CourtU.S. District Court — Western District of New York

Dorr E. Warner, of Cleveland, Ohio, Forrest E. Single, of New York City, and Goulder, White & Garry, of Cleveland, Ohio (Thomas H. Garry, of Cleveland, Ohio, of counsel), for Victor Salkeld and others.

Stanley & Gidley, of Buffalo, N. Y. (Ray M. Stanley, of Buffalo, N. Y., of counsel), for the Jamaica and Niagara Ferry & Transportation Co., Inc.

Dorr E. Warner, of Cleveland, Ohio (Harry J. Kelly, of Buffalo, N. Y., of counsel), for Perry's Sand Yard, Inc.

Wilcox & Van Allen and Brown Ely & Richards, all of Buffalo, N. Y. (John B. Richards and Selby G. Smith, both of Buffalo, N. Y., of counsel), for American Radiator Co.

Love & Keating, of Buffalo, N. Y. (George P. Keating, of Buffalo, N. Y., of counsel), for Delbert O. Lockhart.

ADLER, District Judge.

These cases arose out of the sinking of the steamer Jamaica at the Hertel avenue dock of the American Radiator Company on April 16, 1926. Approximately three hundred feet of the face of the dock had been leased by the American Radiator Company to the Perry's Sand Yard. There was a slip extending in from the dock which was not included in the lease to the sand company. In this slip the steamer George King was moored, and had been there for some time prior to April, 1926. The steamer King was owned by Victor Salkeld and Dorr E. Warner, the libelants herein. Warner was also the principal owner of the Perry's Sand Yard which had the lease to the dock. Neither he nor the Sand Yard had a lease to the slip in which the King was moored, and so far as the presence of the King in the slip is concerned, it may be said to have been there by sufferance, though apparently with the consent of the radiator company.

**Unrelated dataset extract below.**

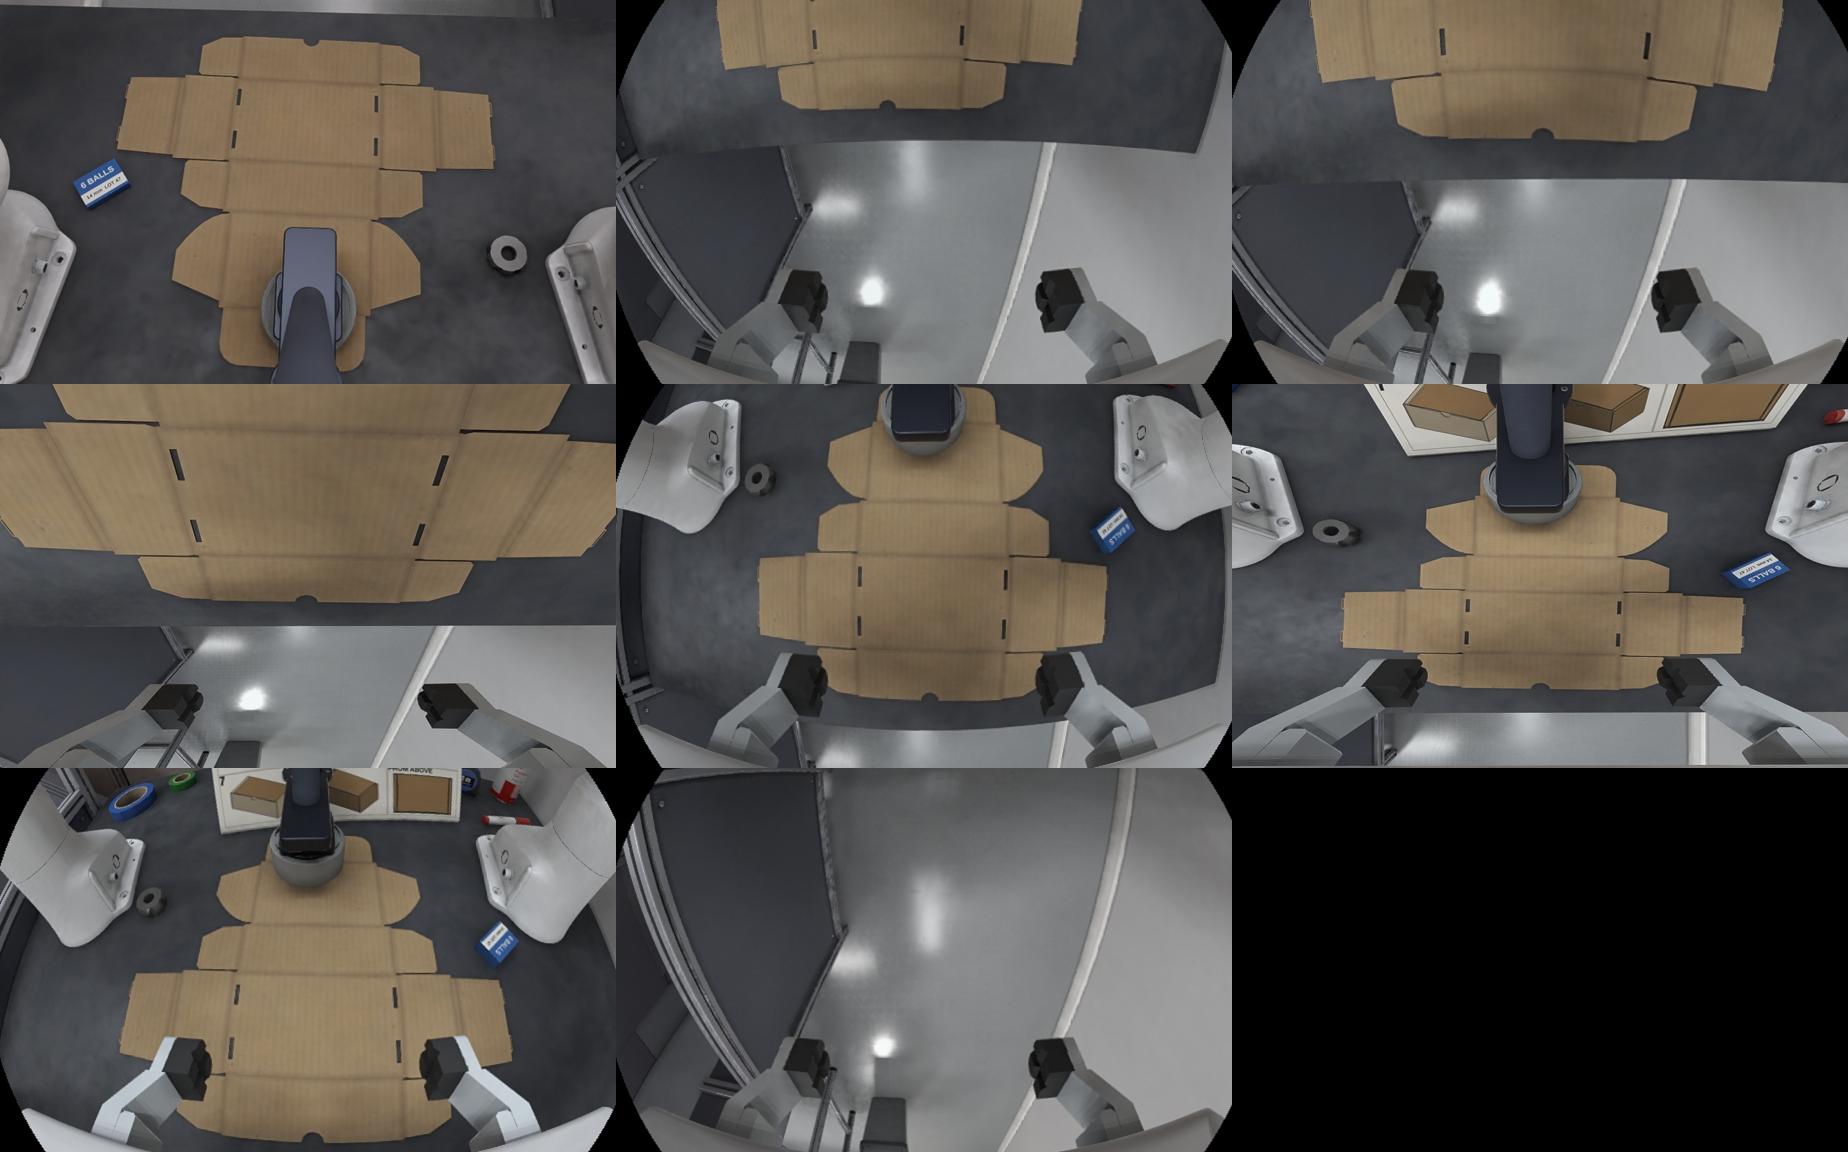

Just prior to April 13, 1926, the Niagara Ferry & Transportation Company, Inc., the owner of the steamer Jamaica, applied to the American Radiator Company for dockage in the slip in question. The owners of the King did not want to move their ship at this time, and after a conference with the owners of the Jamaica it was agreed that the radiator company should lease dock space for the Jamaica on the dock front and the King could then remain in the slip until it was ready to be moved. The Jamaica was brought up to the dock on April 13, and moored so that some part of it extended a distance in front of the slip. While in that position on April 16, 1926, the Jamaica sank, and the entrance to the slip was then blocked so that the steamer King moored in the slip could not get out. The Niagara Ferry & Transportation Company, owner of the Jamaica, took steps to have her raised, but she was not actually raised and moved from her position in front of the slip until June 16, 1926, two months after her sinking.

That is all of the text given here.